As for your proposal, there are some issues with it: not all structures have a sane default for all not optional, nilable parameters. What is the default underlying reader for a bufio.Reader? A reader which returns zero bytes? Certainly that would be more confusing to debug than a simple panic, which is what we have now [2]. There's also the fact that a zero value is just a value with all the bytes zeroed and allocating an object via language means (new) never allocates more than the size of the object and doesn't do computation.

But I guess the main point would be that I simply do not have a problem programming with nil-able types. Failing to initialize in Go means writing var a *T as opposed to a := &T{} or a := NewT(), which seems like an odd mistake to make - or forgetting to initialize a member of a struct in the NewT() function. Fundamentally, I do not want to spend hours of my life dealing with safeguards which are protecting me from a few minutes of debugging.

But hey, that's just me.
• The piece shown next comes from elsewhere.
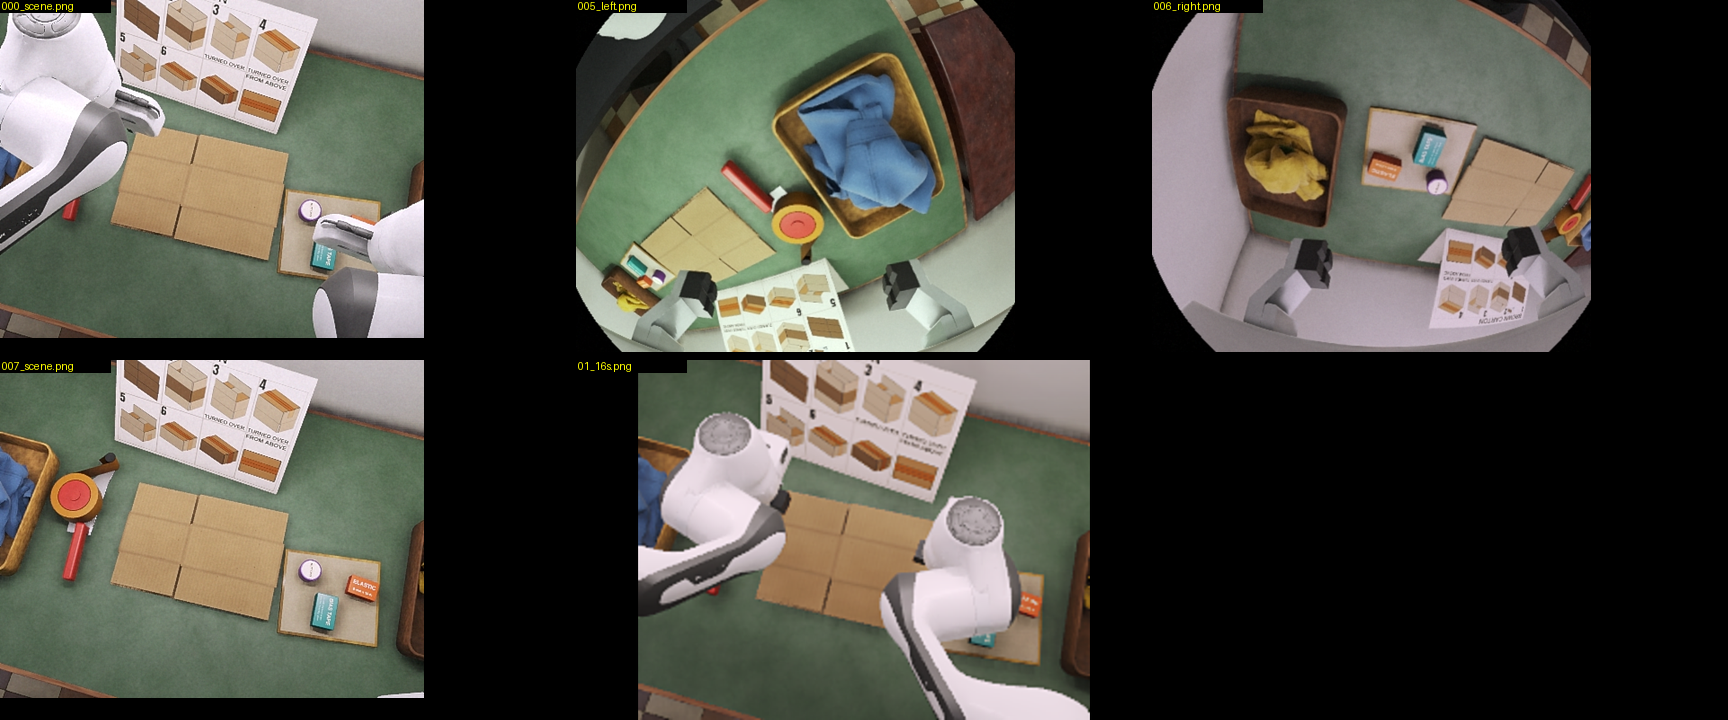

Go isn't Rust and Rust isn't Go and that's a good thing.

[1]: https://play.golang.org/p/L7iy9YBC55c [2]: https://play.golang.org/p/Vgv73KhegKI




> not all structures have a sane default for all not optional, nilable parameters. What is the default underlying reader for a bufio.Reader?

I think you're actually agreeing with nemothekid here, what you're saying is that there is no sensible default value for a bufio.Reader. In Rust terminology, that would mean bufio.Reader would not implement the Default trait. Types need to explicitly implement the Default trait, so only types where that makes sense implement it.

> I simply do not have a problem programming with nil-able types

Yes, that's going to make a big difference to how you feel about features that reduce the chance of errors like that. I'd hazard a guess that in C# the most common exception that is thrown is the NullReferenceException, after a quick search[1] it looks like NullPointerException is a good bet for the most common exception in Java. Most of those IlligalArgumentExceptions are probably from null checks too.

> Fundamentally, I do not want to spend hours of my life dealing with safeguards which are protecting me from a few minutes of debugging.

Similarly, I've already spent hours of my live dealing with null and undefined value errors, and I'd like to stop doing that. So I welcome new languages and new language features that help to stop those errors before they happen.